I can’t remember the name?
I believe the site is now a chain drug store or the parking lot for a chain drug store — I’m not sure that is what the neighborhood needed. I remember this as a nice single screener. I remember when “An Officer and A Gentleman” played here for 5 months straight — every day the marque said the same thing when I passed by.
I grew up around the corner from the State Theater and remember when it was renovated for CinemaScope. The screen was touted as being 40 feet wide, the six track magnetic stereo was as close to surround as the 50’s could come, and a glittery sign stretched over the box office proclaiming, “Acclaimed one of the nation’s most outstanding theaters for CinemaScope."

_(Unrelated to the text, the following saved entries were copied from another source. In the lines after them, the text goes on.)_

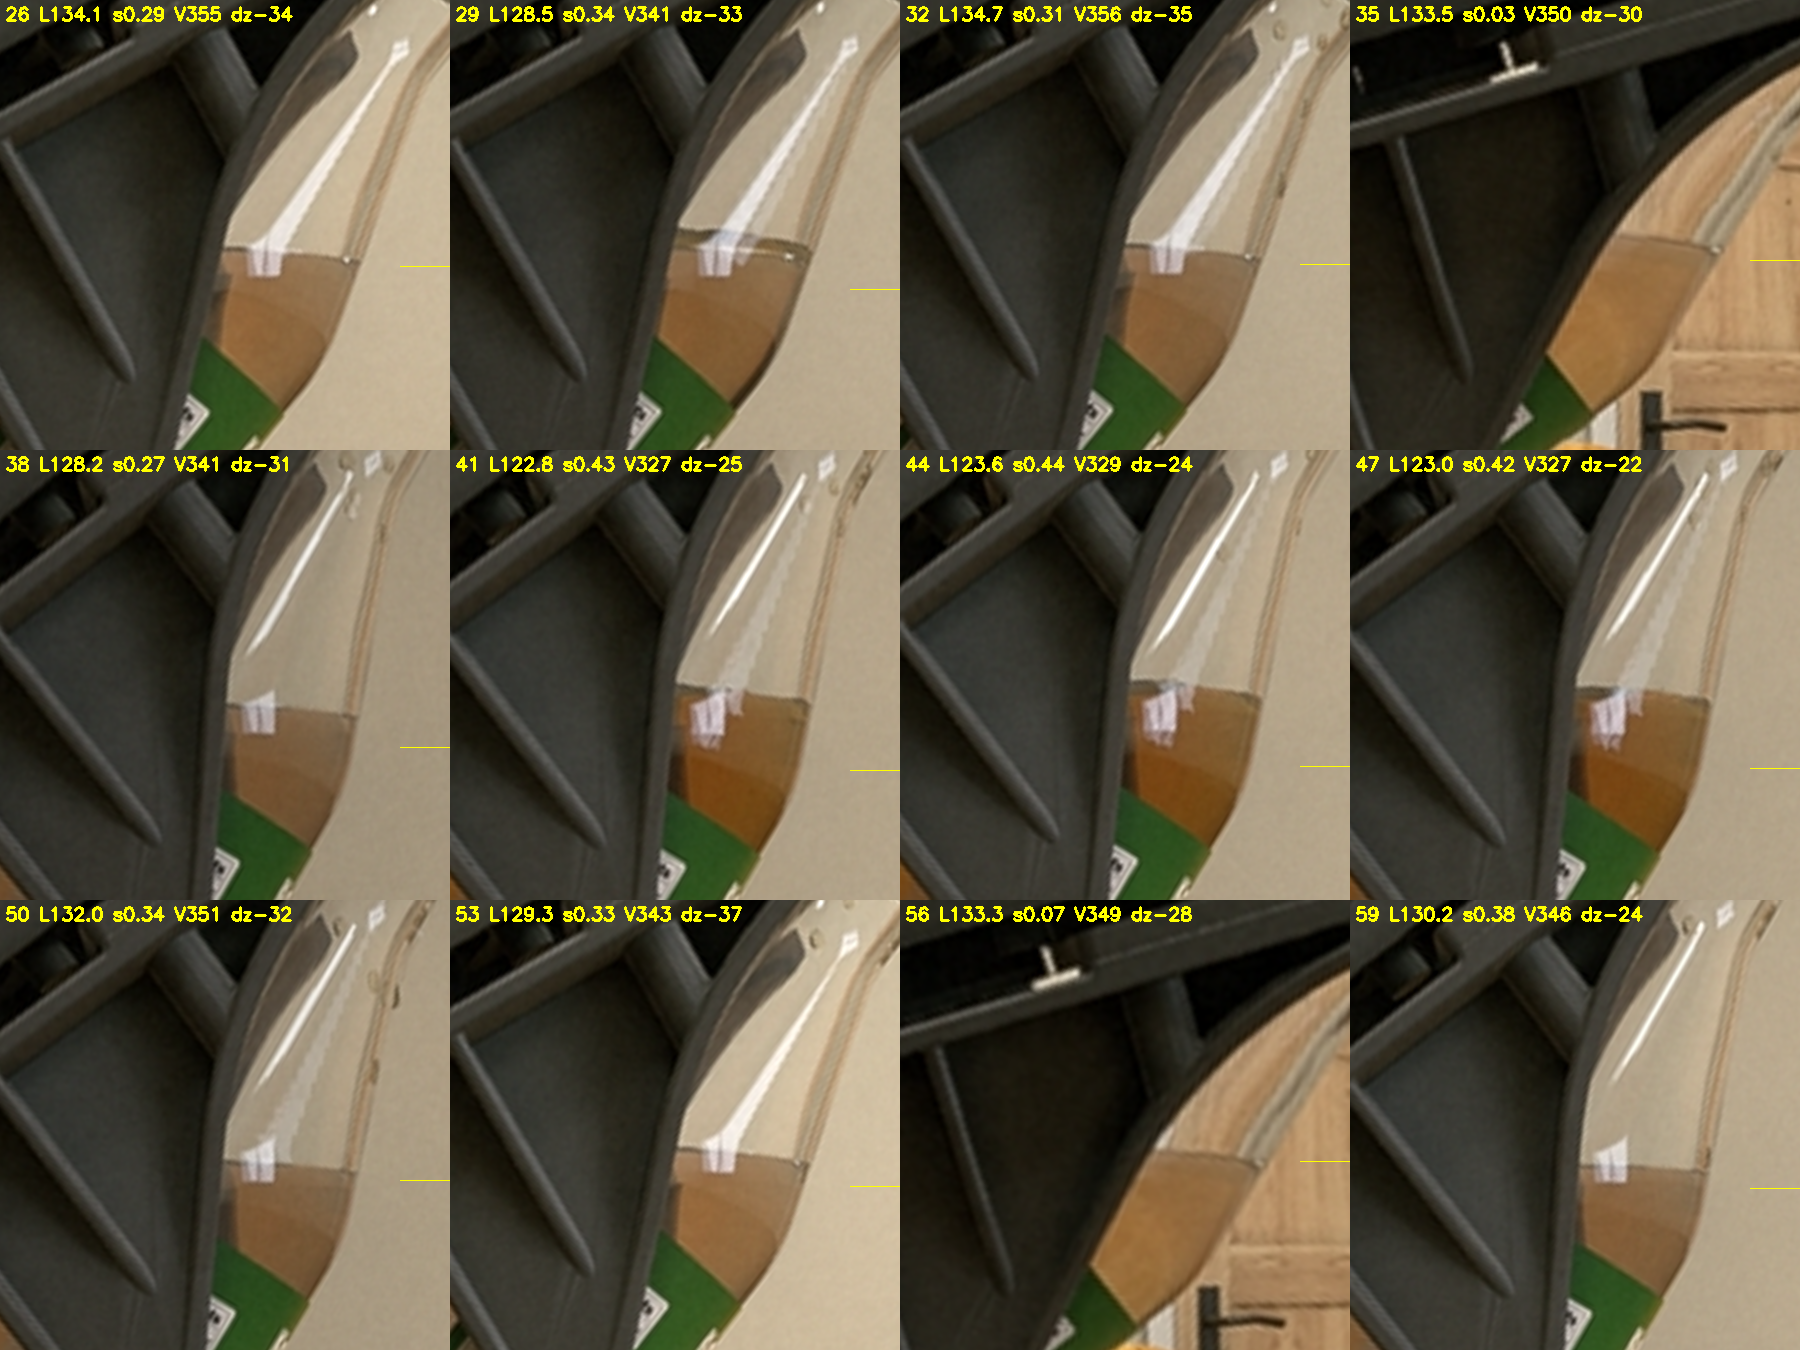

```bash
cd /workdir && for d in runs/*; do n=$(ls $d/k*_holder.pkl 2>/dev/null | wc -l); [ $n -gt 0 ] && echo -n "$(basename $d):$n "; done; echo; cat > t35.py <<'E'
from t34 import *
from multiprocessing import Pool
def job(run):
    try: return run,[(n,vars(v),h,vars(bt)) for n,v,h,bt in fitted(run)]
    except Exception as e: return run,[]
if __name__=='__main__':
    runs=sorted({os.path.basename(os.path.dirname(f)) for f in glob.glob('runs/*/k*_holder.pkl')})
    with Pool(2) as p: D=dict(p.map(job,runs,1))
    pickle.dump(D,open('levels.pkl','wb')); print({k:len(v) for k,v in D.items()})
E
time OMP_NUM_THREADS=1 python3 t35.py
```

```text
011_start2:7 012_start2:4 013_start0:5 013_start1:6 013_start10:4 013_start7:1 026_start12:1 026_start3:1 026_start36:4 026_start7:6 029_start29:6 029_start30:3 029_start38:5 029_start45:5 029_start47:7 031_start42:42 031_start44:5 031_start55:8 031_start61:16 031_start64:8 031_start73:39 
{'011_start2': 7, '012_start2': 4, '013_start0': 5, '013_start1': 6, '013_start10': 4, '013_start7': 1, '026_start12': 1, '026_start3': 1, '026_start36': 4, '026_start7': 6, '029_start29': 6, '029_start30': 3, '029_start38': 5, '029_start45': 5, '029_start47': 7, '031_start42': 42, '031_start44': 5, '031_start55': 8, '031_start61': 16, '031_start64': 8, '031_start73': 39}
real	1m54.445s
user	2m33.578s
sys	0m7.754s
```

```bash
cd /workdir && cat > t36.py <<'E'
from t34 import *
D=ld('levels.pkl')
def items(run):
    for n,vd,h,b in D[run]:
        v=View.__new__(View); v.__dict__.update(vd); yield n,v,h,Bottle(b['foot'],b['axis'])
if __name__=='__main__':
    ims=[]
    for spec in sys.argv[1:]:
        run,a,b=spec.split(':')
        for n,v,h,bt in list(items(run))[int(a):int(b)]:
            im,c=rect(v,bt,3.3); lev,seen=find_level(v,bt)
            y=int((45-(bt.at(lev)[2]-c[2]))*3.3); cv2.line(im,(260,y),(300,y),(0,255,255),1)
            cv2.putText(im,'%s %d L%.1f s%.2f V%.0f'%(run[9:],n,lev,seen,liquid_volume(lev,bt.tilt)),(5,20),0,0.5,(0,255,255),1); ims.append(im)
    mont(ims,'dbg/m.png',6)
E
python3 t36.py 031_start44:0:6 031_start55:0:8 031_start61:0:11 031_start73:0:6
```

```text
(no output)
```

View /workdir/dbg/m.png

The original marquee was a work of art, with five alternating lighting cycles: neon only, incandescent bulbs only, neon only, bulbs "running,” and then neon and running bulbs together.
In the mid-60’s the theater reduced the size of the screen, moved the lobby into a former store front, offered foreign films and demi-tasse coffee, and changed its name to “Cinema.” That art house phase didn’t last long, and the theater went second run.